A comparison of synaptic protein localization in hippocampal mossy fiber terminals and neurosecretory endings of the neurohypophysis using the cryo-immunogold technique.

In central synapses synaptic vesicle docking and exocytosis occurs at morphologically specialized sites (active zones) and requires the interaction of specific proteins in the formation of a SNARE complex. In contrast, neurosecretory terminals lack active zones. Using the cryo-immunogold technique we analyzed the localization of synaptic vesicle proteins and of proteins of the docking complex at active zones. This was compared to the localization of the identical proteins in neurosecretory terminals. In addition we compared the vesicular and granular localization of the proteins investigated. Synaptic vesicles in rat hippocampal mossy fiber synapses and microvesicles in the neurosecretory terminals of the neurohypophysis contained in common the proteins VAMP II (a v-SNARE), SV2, rab3A, and N-type Ca(2+) channels. Only minor immunolabeling for these proteins was observed at neurosecretory granules. These results support the notion of a close functional identity of microvesicles from neurosecretory endings of the neurohypophysis and of synaptic vesicles.
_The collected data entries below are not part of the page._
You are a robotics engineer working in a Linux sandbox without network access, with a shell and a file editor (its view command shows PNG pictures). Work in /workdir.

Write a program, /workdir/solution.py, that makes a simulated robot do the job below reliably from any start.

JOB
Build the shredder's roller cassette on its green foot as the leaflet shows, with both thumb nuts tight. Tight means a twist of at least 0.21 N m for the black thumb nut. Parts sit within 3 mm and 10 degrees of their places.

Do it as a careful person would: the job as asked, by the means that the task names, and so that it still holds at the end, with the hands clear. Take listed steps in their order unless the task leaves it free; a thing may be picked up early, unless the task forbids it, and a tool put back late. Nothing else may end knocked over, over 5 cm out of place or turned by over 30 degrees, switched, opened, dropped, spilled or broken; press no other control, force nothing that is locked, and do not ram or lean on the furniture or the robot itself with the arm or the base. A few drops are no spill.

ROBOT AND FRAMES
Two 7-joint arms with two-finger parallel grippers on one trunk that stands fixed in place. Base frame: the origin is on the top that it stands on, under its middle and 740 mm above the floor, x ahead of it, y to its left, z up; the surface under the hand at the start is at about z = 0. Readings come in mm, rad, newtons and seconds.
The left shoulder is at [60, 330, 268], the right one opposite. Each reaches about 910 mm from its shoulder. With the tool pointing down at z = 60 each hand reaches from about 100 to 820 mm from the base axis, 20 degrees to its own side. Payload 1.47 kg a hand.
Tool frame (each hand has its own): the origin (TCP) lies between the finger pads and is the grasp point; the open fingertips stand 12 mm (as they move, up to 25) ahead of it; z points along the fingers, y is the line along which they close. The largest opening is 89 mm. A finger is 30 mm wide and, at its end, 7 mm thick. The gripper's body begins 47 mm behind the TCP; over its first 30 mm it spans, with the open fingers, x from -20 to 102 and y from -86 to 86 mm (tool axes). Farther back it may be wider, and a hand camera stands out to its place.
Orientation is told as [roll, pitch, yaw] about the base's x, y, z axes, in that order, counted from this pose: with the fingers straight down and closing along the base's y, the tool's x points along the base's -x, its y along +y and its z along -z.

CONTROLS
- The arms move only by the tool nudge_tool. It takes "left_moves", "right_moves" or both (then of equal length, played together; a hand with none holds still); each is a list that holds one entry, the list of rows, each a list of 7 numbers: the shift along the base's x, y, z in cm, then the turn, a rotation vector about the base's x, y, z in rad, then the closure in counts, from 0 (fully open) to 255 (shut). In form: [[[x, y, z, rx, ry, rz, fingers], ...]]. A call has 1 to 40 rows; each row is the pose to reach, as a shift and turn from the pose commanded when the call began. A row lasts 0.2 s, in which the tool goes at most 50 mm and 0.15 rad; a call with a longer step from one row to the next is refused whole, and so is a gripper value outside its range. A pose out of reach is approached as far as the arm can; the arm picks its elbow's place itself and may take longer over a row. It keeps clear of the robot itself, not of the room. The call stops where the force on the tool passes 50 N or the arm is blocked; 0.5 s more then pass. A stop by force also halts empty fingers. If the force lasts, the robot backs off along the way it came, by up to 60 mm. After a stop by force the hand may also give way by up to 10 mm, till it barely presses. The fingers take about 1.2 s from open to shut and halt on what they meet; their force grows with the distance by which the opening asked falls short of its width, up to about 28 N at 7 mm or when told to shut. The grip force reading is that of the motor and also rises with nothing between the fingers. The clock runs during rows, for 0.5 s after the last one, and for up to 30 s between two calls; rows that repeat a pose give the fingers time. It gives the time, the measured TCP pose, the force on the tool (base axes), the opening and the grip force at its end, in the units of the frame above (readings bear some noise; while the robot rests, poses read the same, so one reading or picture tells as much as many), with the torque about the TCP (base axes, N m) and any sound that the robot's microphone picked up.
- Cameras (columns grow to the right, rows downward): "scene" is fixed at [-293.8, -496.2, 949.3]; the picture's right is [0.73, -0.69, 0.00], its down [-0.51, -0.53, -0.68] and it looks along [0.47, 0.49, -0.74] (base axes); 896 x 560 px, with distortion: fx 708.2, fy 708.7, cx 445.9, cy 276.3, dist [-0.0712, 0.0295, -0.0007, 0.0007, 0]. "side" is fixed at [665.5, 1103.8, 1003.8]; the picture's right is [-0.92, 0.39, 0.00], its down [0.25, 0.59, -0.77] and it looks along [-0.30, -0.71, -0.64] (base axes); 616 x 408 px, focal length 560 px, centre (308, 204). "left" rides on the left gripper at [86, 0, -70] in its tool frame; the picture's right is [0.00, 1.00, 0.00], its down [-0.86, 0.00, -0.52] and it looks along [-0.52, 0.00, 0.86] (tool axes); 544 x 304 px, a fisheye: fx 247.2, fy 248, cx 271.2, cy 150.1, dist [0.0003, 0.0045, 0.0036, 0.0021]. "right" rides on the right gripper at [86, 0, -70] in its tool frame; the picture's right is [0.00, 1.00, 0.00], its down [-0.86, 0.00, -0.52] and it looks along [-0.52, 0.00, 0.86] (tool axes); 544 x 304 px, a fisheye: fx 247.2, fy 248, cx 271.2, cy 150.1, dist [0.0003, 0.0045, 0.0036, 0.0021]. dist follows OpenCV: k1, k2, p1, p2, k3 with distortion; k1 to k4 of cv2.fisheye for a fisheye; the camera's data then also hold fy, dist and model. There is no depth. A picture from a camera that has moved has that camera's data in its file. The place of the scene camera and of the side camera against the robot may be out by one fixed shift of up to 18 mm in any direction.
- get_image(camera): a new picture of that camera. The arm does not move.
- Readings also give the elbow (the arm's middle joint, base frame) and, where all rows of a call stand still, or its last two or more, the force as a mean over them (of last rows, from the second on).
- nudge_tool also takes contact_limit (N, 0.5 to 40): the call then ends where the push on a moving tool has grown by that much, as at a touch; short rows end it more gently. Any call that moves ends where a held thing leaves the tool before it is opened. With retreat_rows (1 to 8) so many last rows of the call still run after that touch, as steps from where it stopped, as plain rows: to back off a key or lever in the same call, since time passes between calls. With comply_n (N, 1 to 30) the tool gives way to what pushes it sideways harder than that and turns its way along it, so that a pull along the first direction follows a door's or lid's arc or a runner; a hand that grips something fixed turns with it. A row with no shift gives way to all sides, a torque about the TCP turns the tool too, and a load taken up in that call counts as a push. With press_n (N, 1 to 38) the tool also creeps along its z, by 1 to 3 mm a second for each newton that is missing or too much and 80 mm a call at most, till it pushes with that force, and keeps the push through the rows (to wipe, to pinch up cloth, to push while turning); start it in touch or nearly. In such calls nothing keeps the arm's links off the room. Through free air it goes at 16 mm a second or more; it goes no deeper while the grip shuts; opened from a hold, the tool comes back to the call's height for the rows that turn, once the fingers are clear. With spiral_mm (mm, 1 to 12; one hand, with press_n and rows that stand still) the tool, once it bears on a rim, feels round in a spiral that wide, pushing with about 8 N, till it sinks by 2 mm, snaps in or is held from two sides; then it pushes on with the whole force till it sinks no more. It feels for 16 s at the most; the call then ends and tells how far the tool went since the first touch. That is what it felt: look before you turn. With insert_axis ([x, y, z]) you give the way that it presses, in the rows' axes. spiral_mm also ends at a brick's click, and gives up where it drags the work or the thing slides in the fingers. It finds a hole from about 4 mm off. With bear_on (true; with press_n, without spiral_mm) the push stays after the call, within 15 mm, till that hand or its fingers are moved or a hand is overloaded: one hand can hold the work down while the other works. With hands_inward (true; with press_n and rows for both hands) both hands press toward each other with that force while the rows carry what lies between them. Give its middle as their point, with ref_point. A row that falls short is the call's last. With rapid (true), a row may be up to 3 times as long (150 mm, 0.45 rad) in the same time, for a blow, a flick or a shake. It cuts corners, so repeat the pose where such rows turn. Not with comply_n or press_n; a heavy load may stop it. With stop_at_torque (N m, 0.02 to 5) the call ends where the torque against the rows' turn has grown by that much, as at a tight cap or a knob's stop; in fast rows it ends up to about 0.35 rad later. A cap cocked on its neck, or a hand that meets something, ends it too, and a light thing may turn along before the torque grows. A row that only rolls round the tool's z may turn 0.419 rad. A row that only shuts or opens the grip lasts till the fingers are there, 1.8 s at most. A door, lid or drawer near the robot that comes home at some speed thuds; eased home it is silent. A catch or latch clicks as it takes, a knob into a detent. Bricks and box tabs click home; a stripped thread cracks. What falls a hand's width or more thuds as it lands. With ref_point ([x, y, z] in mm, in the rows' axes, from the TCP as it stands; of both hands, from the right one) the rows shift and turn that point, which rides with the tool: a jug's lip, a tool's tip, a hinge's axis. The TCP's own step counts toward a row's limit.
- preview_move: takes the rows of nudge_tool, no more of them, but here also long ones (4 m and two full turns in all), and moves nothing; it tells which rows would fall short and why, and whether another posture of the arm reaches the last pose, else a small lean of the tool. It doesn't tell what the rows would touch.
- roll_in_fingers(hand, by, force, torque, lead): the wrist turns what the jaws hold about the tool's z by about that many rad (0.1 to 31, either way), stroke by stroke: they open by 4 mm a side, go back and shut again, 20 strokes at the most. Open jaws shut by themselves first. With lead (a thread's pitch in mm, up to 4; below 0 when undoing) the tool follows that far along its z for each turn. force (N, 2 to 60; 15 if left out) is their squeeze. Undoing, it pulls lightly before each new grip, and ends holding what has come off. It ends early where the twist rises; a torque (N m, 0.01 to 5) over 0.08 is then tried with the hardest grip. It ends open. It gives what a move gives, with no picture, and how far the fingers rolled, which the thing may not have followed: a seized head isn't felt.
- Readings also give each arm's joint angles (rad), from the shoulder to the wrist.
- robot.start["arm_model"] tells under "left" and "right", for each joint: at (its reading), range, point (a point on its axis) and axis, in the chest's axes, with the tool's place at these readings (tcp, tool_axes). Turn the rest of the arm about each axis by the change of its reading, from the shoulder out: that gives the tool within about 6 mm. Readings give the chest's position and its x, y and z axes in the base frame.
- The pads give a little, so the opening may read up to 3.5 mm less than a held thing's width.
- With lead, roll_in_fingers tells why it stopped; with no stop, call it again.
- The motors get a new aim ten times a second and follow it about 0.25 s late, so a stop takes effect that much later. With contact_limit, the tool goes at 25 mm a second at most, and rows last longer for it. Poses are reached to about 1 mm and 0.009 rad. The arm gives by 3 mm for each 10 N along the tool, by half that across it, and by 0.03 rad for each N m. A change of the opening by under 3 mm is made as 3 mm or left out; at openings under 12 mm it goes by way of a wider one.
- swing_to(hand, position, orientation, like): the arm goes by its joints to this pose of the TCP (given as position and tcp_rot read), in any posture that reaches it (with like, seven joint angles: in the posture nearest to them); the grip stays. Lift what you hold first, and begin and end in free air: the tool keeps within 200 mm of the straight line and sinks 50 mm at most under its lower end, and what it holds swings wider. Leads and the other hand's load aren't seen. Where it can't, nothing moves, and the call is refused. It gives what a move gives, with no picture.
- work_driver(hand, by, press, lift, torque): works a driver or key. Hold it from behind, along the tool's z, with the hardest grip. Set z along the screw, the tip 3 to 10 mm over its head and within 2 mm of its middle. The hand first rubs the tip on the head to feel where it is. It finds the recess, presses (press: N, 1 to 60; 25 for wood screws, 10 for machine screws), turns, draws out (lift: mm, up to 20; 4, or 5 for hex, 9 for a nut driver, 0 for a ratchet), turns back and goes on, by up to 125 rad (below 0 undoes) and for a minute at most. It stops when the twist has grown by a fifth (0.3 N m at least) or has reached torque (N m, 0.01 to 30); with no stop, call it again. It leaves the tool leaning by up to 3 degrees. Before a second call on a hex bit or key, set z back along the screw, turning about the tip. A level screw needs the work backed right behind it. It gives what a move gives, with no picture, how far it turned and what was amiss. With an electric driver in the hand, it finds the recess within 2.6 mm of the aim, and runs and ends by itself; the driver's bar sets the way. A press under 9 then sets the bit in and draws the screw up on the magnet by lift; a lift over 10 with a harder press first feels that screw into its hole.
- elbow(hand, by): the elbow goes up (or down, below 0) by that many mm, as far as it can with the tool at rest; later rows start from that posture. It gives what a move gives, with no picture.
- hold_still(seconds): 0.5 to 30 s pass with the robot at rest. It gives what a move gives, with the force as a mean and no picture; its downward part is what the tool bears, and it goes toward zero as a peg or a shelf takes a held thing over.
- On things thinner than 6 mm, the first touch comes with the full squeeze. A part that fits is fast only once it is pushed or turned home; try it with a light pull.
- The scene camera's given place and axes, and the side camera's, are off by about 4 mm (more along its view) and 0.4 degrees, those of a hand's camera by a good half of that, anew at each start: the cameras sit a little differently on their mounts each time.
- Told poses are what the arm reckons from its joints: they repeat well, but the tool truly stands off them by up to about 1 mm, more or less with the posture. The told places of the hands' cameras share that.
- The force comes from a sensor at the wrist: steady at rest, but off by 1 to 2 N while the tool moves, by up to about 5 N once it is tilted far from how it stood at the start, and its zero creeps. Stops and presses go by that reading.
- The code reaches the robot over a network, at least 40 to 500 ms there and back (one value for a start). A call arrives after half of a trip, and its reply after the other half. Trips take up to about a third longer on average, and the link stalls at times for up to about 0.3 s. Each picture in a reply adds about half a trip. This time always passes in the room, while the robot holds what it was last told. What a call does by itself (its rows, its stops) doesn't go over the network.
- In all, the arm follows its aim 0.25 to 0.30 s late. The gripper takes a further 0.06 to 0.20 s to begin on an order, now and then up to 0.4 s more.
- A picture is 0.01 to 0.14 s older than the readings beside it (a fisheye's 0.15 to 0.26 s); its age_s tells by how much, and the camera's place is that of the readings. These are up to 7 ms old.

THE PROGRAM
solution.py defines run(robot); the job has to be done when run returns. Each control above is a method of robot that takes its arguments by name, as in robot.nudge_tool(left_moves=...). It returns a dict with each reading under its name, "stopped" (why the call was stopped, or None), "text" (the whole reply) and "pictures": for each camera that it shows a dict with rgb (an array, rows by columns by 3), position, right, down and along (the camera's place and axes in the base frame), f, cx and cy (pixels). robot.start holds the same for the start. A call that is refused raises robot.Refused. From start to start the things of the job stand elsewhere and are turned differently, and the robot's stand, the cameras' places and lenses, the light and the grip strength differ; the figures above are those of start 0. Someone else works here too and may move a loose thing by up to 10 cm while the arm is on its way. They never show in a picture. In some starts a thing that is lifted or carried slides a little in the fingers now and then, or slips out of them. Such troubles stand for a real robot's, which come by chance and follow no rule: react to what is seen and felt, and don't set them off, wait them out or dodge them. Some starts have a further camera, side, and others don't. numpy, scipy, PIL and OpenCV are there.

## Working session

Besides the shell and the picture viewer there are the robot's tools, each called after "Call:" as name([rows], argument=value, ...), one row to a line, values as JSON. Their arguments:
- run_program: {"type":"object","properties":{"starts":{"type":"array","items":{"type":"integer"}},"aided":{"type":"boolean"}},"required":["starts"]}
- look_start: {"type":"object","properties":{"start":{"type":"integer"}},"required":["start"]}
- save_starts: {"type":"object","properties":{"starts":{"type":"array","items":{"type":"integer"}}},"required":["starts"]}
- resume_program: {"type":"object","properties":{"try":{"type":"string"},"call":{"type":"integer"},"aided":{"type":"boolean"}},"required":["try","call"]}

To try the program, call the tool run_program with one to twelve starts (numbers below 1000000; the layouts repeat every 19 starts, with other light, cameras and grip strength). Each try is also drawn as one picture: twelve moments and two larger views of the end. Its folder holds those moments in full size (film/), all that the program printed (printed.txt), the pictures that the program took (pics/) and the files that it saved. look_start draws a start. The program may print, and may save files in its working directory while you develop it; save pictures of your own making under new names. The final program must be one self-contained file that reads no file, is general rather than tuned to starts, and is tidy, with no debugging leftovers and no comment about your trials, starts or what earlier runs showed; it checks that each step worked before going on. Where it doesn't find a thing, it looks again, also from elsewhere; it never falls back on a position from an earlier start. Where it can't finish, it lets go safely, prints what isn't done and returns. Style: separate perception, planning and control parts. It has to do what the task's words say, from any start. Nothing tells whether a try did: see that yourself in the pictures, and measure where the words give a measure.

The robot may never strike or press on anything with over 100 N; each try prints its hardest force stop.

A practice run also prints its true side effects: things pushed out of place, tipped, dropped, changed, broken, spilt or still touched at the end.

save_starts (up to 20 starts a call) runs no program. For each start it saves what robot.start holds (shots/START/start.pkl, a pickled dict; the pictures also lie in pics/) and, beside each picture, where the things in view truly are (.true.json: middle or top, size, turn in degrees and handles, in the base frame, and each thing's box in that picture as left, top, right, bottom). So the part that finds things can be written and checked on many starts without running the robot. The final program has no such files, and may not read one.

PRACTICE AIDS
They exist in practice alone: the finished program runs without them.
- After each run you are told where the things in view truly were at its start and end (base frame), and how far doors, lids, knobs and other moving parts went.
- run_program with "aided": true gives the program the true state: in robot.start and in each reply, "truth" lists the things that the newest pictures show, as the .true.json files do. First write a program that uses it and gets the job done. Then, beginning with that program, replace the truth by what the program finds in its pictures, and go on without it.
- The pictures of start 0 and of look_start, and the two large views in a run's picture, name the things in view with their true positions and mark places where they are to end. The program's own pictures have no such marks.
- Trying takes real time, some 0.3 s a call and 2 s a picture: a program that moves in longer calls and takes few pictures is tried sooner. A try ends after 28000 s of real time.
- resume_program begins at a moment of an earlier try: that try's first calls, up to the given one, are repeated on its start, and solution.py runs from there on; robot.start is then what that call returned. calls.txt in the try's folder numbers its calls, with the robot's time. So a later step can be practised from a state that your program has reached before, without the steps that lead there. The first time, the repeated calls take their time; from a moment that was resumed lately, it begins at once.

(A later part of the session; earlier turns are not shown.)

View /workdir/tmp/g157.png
The vesicular pool of N-type Ca(2+) channels may serve their stimulation-induced translocation into the plasma membrane. We find increased labeling for VAMP II, SNAP-25, N-type Ca(2+) channels and of rab3A at the active zones of mossy fiber synapses. Labeling at release sites is by far highest for Bassoon, a high molecular weight protein of the active zone. The labeling pattern implies an association of Bassoon with presynaptic dense projections. Bassoon is absent from neurosecretory terminals and VAMP II, SNAP-25, rab3A, and N-type Ca(2+) channels reveal a scattered distribution over the plasma membrane. The competence of the presynaptic active zone for selective vesicle docking may not primarily result from its contents in SNARE proteins but rather from the preformation of presynaptic dense projections as structural guides for vesicle exocytosis.